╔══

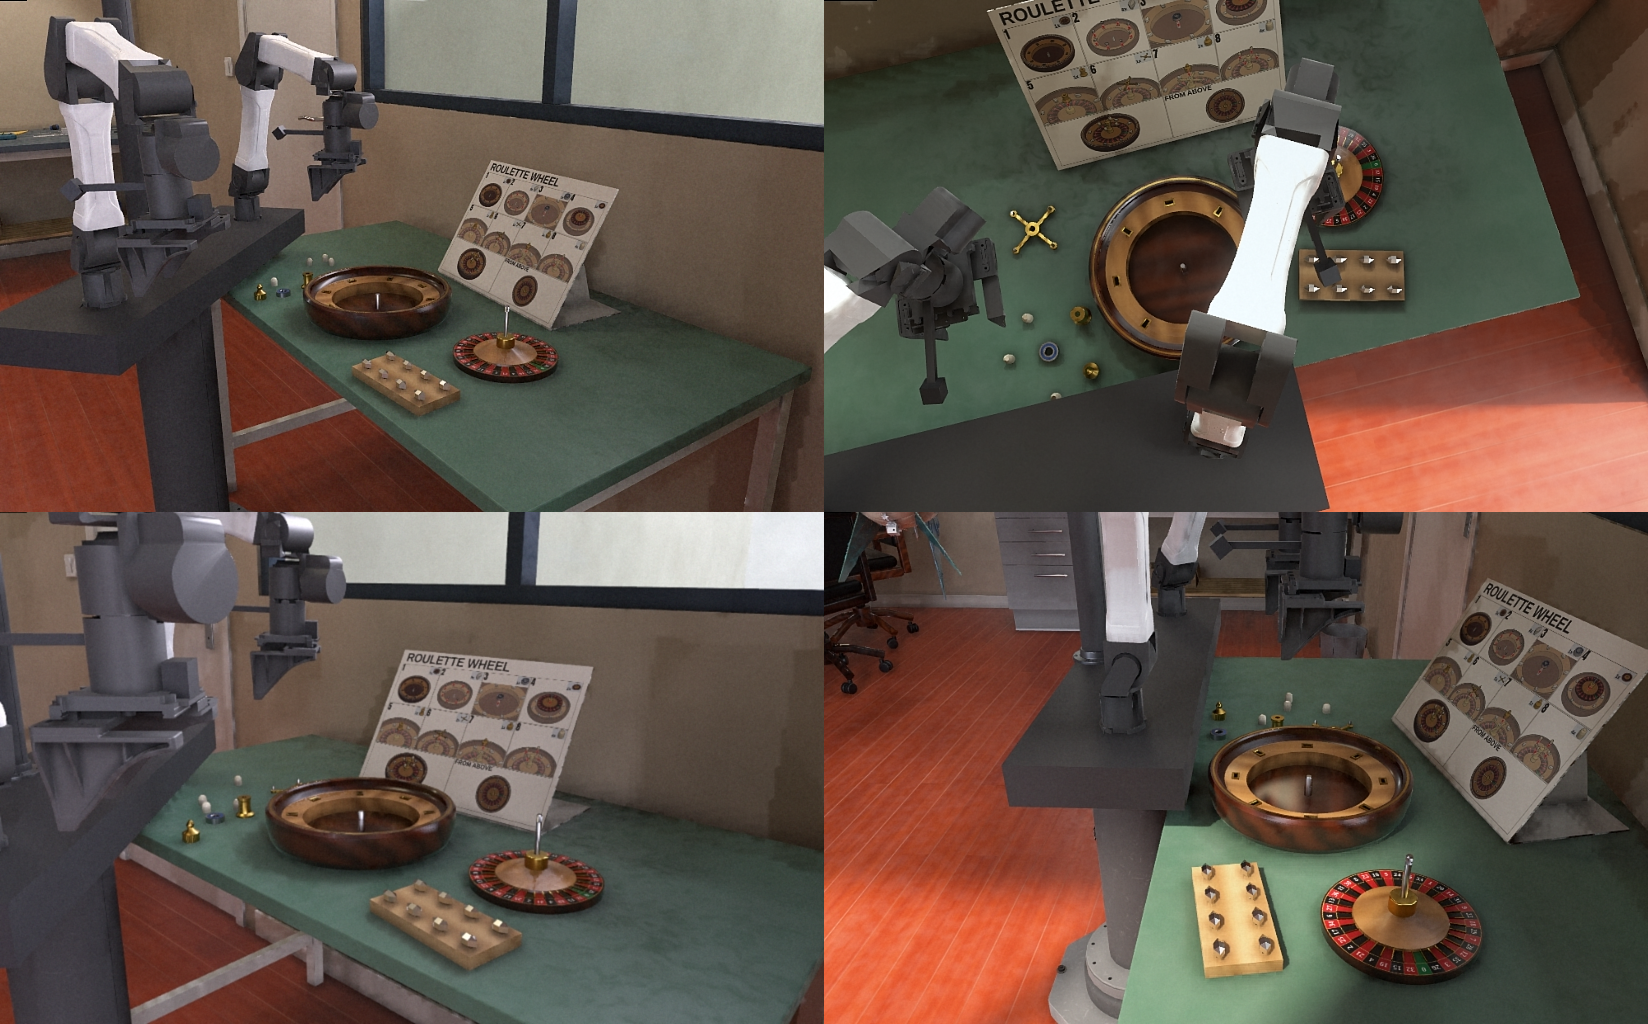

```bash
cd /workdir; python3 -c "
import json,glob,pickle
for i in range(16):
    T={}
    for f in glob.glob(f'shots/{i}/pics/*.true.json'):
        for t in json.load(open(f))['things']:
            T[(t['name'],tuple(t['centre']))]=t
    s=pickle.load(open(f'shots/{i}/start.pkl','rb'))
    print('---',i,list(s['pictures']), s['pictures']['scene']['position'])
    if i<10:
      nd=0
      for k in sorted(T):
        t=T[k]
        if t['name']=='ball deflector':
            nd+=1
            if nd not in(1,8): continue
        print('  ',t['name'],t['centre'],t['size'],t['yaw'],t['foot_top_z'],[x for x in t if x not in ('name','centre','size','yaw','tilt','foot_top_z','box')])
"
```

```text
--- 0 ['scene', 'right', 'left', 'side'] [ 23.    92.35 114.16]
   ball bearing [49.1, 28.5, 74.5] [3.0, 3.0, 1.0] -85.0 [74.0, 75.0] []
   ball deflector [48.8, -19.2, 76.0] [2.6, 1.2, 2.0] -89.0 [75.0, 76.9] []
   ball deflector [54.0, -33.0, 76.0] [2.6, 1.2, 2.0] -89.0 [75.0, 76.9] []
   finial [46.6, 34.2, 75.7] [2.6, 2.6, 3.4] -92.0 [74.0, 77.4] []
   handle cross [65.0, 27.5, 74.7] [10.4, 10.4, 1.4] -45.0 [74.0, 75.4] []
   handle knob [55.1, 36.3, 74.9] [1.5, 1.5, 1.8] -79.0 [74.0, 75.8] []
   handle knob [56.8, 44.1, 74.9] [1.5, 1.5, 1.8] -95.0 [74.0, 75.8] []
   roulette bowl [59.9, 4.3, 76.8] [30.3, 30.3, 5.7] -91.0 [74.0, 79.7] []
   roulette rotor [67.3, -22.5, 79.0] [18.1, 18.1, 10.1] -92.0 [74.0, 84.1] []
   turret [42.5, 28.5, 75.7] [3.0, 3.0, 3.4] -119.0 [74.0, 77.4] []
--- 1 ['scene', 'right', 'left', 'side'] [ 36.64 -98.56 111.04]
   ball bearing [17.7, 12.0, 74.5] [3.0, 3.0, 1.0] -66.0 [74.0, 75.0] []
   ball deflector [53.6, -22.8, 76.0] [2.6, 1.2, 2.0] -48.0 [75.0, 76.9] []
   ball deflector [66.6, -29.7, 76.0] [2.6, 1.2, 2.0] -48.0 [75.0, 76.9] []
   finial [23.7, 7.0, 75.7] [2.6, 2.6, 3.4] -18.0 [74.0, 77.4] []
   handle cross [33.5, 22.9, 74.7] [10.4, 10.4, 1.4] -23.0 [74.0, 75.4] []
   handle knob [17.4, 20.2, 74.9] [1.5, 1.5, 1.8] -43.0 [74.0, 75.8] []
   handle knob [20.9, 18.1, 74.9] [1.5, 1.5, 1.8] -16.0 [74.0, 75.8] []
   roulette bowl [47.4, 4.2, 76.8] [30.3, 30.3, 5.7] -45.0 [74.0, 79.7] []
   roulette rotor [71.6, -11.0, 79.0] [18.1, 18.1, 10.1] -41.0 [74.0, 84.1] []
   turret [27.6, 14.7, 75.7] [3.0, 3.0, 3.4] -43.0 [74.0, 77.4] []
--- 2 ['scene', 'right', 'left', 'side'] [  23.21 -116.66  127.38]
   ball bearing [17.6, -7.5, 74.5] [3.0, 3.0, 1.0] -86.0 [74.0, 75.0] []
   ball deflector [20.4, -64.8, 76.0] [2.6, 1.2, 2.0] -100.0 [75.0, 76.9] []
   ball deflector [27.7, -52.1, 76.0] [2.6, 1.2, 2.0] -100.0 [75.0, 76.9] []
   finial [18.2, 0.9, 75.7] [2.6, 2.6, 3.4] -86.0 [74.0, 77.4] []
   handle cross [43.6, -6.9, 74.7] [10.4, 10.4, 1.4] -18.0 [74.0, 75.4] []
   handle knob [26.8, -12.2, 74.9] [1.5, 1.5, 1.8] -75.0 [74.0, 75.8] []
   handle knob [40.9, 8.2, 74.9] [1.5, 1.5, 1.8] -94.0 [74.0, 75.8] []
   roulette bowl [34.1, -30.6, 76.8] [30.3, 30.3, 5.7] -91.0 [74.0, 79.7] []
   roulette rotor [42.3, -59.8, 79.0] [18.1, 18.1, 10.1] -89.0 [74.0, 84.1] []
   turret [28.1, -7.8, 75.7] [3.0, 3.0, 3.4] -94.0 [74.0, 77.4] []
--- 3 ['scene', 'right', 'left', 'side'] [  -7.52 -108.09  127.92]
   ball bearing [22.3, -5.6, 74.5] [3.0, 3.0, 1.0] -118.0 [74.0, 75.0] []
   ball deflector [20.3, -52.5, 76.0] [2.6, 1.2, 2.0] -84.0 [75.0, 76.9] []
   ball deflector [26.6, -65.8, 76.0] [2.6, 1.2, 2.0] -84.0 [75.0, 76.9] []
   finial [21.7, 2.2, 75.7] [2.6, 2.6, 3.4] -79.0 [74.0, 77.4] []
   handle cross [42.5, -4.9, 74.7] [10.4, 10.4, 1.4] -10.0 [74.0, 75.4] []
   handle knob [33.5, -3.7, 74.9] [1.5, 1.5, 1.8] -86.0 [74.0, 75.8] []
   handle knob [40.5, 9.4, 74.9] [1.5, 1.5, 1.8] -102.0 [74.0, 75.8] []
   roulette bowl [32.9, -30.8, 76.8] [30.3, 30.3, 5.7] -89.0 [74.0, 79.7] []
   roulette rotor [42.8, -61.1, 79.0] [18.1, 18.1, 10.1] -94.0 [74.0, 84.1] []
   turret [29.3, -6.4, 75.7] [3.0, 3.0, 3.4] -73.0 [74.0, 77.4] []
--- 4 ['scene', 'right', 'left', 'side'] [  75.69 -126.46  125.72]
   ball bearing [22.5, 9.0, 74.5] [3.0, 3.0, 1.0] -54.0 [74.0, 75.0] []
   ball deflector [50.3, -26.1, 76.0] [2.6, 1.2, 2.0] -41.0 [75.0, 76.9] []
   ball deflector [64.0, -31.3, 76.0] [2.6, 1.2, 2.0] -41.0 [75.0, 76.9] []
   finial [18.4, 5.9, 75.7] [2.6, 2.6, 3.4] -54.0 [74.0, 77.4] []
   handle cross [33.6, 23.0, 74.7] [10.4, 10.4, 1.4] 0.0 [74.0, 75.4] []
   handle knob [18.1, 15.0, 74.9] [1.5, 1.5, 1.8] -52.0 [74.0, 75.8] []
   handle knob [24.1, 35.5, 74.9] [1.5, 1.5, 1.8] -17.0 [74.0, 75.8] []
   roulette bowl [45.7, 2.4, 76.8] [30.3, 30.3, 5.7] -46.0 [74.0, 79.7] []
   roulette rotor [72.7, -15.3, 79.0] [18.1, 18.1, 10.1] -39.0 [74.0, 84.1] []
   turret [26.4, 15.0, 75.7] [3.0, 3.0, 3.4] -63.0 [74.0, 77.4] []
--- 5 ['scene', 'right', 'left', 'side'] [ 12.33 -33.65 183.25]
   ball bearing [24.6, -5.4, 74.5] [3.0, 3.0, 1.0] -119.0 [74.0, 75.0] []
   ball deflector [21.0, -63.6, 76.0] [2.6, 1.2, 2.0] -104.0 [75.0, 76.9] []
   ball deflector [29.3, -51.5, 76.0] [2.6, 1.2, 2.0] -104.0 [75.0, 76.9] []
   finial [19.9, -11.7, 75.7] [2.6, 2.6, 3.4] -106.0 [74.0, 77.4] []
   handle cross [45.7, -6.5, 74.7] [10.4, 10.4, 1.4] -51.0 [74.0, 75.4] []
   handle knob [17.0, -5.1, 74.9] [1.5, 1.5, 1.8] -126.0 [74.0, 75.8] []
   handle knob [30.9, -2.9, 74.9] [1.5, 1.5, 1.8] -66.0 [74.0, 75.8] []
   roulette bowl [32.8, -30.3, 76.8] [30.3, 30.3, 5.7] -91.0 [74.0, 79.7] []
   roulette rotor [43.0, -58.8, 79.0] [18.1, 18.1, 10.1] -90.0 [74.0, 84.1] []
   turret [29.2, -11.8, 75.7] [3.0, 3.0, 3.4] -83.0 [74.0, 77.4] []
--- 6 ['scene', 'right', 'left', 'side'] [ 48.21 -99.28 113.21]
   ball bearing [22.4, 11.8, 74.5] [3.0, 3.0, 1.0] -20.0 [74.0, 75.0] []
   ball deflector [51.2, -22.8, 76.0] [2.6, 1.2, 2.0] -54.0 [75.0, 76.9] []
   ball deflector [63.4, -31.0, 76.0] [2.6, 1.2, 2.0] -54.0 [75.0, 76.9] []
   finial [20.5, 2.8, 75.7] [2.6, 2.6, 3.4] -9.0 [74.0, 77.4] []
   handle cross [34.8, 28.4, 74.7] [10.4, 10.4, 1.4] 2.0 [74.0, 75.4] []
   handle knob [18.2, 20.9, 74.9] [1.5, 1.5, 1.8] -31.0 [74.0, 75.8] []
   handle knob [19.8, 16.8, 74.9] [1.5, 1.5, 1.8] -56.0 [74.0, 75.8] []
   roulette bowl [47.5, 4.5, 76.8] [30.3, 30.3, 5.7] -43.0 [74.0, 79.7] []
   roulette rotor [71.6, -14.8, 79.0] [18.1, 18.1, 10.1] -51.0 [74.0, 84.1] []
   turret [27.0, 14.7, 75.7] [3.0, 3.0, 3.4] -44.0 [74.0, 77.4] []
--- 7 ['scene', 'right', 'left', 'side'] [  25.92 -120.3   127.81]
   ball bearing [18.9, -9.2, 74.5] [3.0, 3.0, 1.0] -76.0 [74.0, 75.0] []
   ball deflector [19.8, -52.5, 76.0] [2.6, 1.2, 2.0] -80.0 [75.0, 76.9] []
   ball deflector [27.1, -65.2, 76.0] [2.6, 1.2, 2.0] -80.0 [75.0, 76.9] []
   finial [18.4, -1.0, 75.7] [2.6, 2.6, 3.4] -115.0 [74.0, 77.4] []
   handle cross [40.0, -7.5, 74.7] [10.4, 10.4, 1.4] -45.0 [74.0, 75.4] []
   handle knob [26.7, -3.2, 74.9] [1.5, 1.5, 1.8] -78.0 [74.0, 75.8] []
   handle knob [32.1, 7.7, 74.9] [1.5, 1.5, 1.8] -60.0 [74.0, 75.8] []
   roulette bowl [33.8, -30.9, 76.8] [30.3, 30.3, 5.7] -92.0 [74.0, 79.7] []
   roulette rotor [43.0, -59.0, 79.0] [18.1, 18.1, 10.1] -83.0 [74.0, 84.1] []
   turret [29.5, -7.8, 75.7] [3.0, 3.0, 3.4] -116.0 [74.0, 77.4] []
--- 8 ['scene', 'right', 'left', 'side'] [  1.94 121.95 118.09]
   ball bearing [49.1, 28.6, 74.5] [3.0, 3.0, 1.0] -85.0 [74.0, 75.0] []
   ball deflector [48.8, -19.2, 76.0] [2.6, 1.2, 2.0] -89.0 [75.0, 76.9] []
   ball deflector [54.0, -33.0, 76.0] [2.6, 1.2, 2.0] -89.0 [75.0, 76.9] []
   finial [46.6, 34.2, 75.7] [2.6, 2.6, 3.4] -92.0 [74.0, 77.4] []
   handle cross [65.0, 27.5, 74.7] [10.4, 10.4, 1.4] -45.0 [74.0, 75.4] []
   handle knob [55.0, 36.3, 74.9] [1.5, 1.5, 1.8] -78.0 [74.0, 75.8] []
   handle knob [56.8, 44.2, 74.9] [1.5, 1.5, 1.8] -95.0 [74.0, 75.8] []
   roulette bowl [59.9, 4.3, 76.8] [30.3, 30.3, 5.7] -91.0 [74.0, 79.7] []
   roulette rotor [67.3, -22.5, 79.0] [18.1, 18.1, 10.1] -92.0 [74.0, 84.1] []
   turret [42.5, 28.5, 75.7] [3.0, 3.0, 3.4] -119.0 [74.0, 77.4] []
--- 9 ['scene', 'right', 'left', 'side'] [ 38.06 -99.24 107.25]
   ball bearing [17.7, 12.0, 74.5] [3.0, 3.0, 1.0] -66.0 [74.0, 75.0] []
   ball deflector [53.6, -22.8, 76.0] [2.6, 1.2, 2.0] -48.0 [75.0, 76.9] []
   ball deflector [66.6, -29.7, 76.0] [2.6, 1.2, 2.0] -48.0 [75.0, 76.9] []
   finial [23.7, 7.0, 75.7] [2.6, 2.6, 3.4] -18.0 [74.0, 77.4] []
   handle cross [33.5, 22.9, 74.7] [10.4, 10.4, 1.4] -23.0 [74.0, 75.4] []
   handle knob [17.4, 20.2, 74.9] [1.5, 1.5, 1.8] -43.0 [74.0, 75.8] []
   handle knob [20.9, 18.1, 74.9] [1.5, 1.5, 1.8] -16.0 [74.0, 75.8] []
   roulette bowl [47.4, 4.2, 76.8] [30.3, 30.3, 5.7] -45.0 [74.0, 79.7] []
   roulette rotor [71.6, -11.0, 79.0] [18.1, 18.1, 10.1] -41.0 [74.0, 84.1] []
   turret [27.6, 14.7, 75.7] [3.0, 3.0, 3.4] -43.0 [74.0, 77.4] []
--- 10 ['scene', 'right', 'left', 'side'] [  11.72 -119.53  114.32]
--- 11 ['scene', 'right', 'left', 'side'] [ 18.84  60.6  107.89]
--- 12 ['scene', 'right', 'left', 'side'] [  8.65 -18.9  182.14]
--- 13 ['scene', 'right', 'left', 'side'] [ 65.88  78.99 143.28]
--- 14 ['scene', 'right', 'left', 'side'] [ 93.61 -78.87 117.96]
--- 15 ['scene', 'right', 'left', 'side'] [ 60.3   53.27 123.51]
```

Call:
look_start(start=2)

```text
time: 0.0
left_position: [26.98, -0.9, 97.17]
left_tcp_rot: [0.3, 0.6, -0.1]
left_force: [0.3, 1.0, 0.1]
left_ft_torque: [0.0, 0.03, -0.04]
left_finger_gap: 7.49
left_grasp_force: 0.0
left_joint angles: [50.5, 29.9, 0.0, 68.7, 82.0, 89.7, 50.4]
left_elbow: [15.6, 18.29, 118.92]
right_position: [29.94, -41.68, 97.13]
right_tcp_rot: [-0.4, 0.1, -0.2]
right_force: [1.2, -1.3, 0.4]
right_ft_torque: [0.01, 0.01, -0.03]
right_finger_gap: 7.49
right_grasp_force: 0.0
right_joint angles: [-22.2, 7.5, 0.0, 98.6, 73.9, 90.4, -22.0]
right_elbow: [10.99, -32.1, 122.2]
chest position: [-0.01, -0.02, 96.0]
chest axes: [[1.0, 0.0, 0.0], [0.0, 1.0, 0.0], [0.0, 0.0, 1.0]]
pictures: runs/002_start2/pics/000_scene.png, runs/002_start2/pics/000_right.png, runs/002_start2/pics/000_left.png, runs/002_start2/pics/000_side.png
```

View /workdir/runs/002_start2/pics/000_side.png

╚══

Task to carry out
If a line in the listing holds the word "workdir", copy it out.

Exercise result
cd /workdir; python3 -c "
View /workdir/runs/002_start2/pics/000_side.png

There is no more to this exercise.